お子さんがいきなり肘に痛みを訴え、腕を下げたままで動かさないことありませんでしたか?
それは、もしかしたら「肘内障」かもしれません。
肘内障は、乳児頃から5歳頃までに見られますが、特に2歳から4歳頃の子どもによく起こる肘の外傷です。
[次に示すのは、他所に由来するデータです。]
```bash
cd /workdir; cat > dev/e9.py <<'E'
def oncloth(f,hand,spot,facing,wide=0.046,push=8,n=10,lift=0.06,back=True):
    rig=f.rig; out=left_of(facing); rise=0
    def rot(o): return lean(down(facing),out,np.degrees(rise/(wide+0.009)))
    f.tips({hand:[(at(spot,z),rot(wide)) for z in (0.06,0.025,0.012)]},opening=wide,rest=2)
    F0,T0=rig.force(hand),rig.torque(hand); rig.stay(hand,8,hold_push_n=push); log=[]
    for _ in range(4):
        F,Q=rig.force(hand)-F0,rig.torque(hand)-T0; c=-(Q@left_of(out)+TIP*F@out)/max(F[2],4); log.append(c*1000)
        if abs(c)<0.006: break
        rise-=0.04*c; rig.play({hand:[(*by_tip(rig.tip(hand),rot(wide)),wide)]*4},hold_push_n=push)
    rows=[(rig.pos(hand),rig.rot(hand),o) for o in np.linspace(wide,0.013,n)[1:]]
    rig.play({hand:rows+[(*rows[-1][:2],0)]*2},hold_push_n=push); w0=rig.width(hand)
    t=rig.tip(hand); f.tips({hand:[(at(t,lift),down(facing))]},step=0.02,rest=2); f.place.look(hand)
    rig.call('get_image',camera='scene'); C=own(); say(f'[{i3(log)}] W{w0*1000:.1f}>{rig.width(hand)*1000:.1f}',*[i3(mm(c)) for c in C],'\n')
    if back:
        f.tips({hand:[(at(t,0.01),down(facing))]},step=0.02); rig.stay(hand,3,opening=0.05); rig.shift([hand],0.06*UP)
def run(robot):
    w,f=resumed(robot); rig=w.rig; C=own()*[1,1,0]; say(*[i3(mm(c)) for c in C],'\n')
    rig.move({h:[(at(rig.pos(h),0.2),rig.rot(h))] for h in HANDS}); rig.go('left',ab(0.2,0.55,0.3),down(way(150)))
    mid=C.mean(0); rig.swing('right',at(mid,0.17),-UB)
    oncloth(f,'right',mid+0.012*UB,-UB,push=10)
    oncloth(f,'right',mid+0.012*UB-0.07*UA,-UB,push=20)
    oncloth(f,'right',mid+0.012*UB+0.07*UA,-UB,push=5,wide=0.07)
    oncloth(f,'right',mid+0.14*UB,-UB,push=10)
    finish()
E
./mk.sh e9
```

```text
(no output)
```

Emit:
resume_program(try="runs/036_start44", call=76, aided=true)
手を強く引っ張ることで肘が脱臼し痛みが生じます
お子さんの訴えに耳を向け、専門家へ早めに相談するようにしましょう。
今回は、「肘内障」の病態や治療法などを解説していきます。

幼小児に多い肘の脱臼!肘内障の病態と治療法を解説 もくじ

・肘内障とは?

・発生原因

・症状

・診断

・治療方法

・まとめ

肘内障とは?

肘内障とは、肘関節を構成する骨と靭帯が大きく関わっています。
まずは肘の解剖から解説していきます。

・肘の解剖

肘関節は、3つの骨によって構成されています。
上腕に存在する「上腕骨」、前腕に存在する「橈骨」と「尺骨」、これら3つの骨に加え、靭帯や関節包によって肘は安定して運動をすることができます。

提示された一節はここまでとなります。